History

Great Britain
- Name: HMS Grace
- Acquired: By purchase under Admiralty order 3 February 1794
- Fate: Sold 1798

General characteristics
- Type: River barge
- Tons burthen: 69 (bm)
- Length: 57 ft 1+1⁄2 in (17.412 m) (overall); 46 ft 7+1⁄4 in (14.2 m) (keel);
- Beam: 16 ft 9+1⁄4 in (5.112 m)
- Depth of hold: 4 ft 11 in (1.50 m)
- Complement: 60
- Armament: 2 × 18-pounder guns + 1 × 32-pounder carronade

= HMS Grace (1794) =

British naval barge 1794–1798

HMS Grace was one of 11 Thames sailing barges that the Admiralty purchased in 1794, for the British Royal Navy. After the outbreak of the French Revolutionary Wars in 1793, the Navy had found itself without vessels capable of inshore work and riverine operations. In 1795, the Admiralty started to order purpose-built schooner or brigantine-rigged gun vessels.
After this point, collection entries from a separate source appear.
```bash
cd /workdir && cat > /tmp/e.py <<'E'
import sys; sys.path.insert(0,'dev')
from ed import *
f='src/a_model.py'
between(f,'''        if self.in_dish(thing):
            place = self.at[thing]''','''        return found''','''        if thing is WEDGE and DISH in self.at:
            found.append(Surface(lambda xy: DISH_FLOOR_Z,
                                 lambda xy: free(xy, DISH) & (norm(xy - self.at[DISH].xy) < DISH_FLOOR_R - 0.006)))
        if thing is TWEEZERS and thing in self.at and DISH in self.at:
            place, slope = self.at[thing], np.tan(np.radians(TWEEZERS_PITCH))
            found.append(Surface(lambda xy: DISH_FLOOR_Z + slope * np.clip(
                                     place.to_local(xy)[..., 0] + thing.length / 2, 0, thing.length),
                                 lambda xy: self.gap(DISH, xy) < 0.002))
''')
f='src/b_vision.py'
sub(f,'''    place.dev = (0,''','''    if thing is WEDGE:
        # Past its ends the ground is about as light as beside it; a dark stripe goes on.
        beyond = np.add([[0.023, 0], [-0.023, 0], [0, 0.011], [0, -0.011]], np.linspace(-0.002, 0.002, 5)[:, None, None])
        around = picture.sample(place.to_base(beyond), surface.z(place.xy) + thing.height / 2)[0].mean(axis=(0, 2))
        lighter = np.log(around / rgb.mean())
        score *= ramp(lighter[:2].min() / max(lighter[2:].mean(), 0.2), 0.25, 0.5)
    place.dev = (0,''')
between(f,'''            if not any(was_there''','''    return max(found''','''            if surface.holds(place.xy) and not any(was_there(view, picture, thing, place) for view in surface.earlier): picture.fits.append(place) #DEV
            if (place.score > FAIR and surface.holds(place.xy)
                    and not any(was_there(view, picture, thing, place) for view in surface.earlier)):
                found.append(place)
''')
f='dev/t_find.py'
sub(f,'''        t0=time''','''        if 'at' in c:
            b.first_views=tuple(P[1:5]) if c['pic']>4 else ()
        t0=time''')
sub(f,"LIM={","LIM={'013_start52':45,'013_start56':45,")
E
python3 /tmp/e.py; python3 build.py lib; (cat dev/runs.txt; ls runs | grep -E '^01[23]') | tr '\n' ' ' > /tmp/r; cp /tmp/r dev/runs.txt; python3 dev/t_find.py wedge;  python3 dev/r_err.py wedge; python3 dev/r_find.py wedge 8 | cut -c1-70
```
Mr. G. Garnault commissioned Grace in October 1796. His replacement was Mr. W. Goodall. In June 1798, Mr. Edward Dawson took command.

On 10 July, Dawson and Mr. John Matthew Miller, master of , dined together on New Betsey, together with their families and other non-commissioned officers, while both barges were at Sheerness. The meal included the imbibing of much wine, and a disagreement developed between Miller and Dawson. Dawson left New Betsey and landed on the beach. When Miller stepped out of a boat to help the ladies disembark, Dawson came up and using his hanger, stabbed Miller, killing him. Dawson's trial took place 25 July, at Maidstone, where the jury quickly found him guilty of murder. Dawson was hanged on 27 July, on Penenden Heath.

The "Principal Officers and Commissioners of His Majesty's Navy" offered Grace, of 69 tons (bm), for sale on 24 October 1798. She sold then.